The greatest diversity (Hʹn, α) was identified for mixed habitats (T6, T2, and T3), which were characterized by the combination of more than 2 types of substrate (rock, coral, and sand). This was consistent with the correlation analysis, which indicated that diversity of substrate was the most influential characteristic. This relationship is explained by the fact that combined substrates make more heterogeneous structures with more diverse microhabitats, resulting in more shelter areas and food and allowing for the coexistence of fish that are characteristic of each substrate (Acosta and Robertson 2002; Gratwicke and Speight 2005a, b; Harborne et al. 2011; Tokeshi and Arakaki 2012; Juárez-Hernández et al. 2013; Ferrari et al. 2018), thereby influencing fish diversity (Levin et al. 2000, Nanami and Nishihira 2002, Mazzuco et al. 2020).

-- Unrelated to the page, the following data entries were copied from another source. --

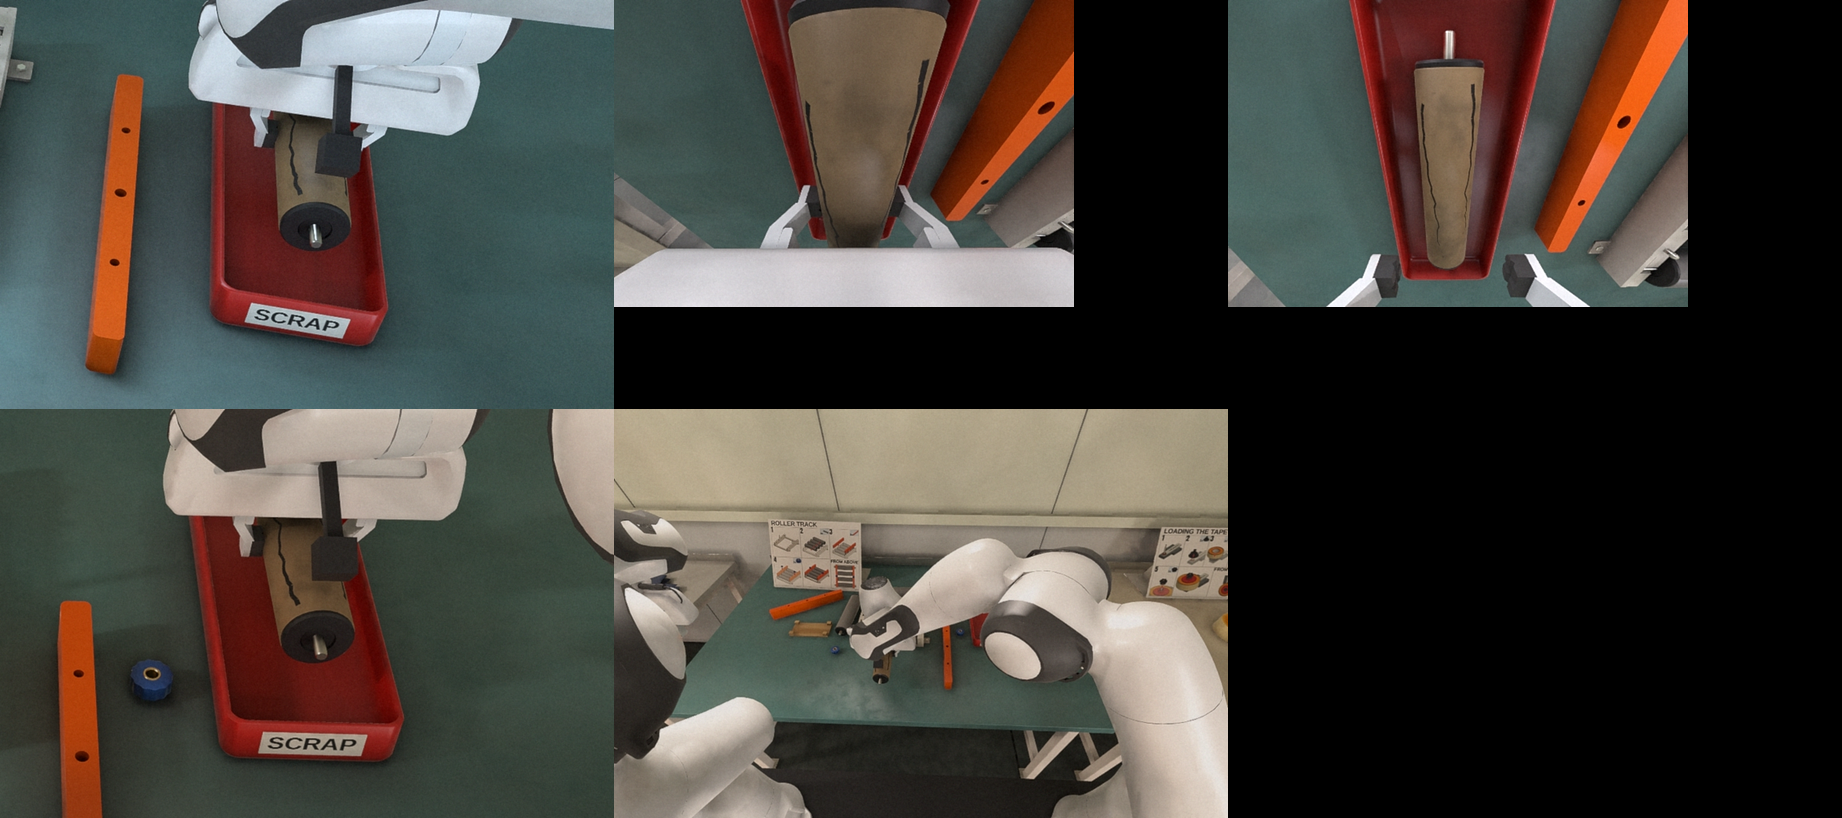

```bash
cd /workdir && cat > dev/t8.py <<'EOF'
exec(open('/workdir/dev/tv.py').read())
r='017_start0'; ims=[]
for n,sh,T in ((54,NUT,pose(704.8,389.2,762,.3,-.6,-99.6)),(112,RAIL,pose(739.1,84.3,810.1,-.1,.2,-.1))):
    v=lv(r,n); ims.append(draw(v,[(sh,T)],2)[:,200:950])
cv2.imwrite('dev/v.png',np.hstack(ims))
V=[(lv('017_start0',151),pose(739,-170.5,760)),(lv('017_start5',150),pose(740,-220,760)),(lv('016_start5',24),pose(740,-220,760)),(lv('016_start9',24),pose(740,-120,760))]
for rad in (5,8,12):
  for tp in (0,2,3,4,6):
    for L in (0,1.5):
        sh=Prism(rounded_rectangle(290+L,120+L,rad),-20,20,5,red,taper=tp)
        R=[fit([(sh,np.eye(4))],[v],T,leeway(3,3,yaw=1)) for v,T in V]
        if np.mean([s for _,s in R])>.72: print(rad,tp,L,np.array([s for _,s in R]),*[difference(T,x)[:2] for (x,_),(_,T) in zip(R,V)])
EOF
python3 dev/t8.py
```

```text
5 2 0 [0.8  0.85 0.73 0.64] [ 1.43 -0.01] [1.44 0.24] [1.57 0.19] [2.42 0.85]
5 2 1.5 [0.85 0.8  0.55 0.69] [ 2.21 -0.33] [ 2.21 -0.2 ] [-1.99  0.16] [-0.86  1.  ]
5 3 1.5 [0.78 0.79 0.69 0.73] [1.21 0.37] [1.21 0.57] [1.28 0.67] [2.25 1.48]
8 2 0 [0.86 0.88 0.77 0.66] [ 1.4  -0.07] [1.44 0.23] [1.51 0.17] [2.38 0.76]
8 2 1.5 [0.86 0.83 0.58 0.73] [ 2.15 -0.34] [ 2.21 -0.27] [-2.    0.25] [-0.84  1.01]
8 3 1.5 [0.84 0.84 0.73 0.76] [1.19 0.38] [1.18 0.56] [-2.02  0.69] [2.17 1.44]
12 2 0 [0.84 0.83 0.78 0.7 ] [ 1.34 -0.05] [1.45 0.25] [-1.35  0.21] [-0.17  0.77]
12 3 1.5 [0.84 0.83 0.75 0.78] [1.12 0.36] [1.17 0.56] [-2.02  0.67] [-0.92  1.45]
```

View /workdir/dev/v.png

The abundance of fish species and the community parameters evaluated in the present study were influenced by a set of habitat characteristics (diversity of substrate, coral coverage, rocky coverage, rugosity, depth, and wave exposure). The combination of these characteristics resulted in highly complex habitats (Gratwicke and Speight 2005a, b; Tokeshi and Arakaki 2012; Ferrari et al. 2018; Samoilys et al. 2018; Mazzuco et al. 2020) that supported a larger number of individuals and species (Acosta and Robertson 2002, Almany 2004, Lingo and Szedlmayer 2006, Graham and Nash 2013).
Coral reefs are considered the most vulnerable ecosystems, because of ongoing and growing degradation due to natural and anthropocentric causes (Munday 2004, Bridge et al. 2013, Hughes et al. 2018a). Therefore, biodiversity assessments and knowledge of the processes that influence the composition and structure of their communities are key to the development and implementation of relevant and successful management and conservation strategies (Harborne et al. 2011, Perrings et al. 2011, López-Pérez et al. 2012, Lubchenco and Grorud-Colvert 2015). The information provided in the present study contributes to knowledge about regional ichthyofauna, and having used data taken before disturbances occurred in the study area, it should be helpful for analyzing the magnitude and direction of changes in the fish community.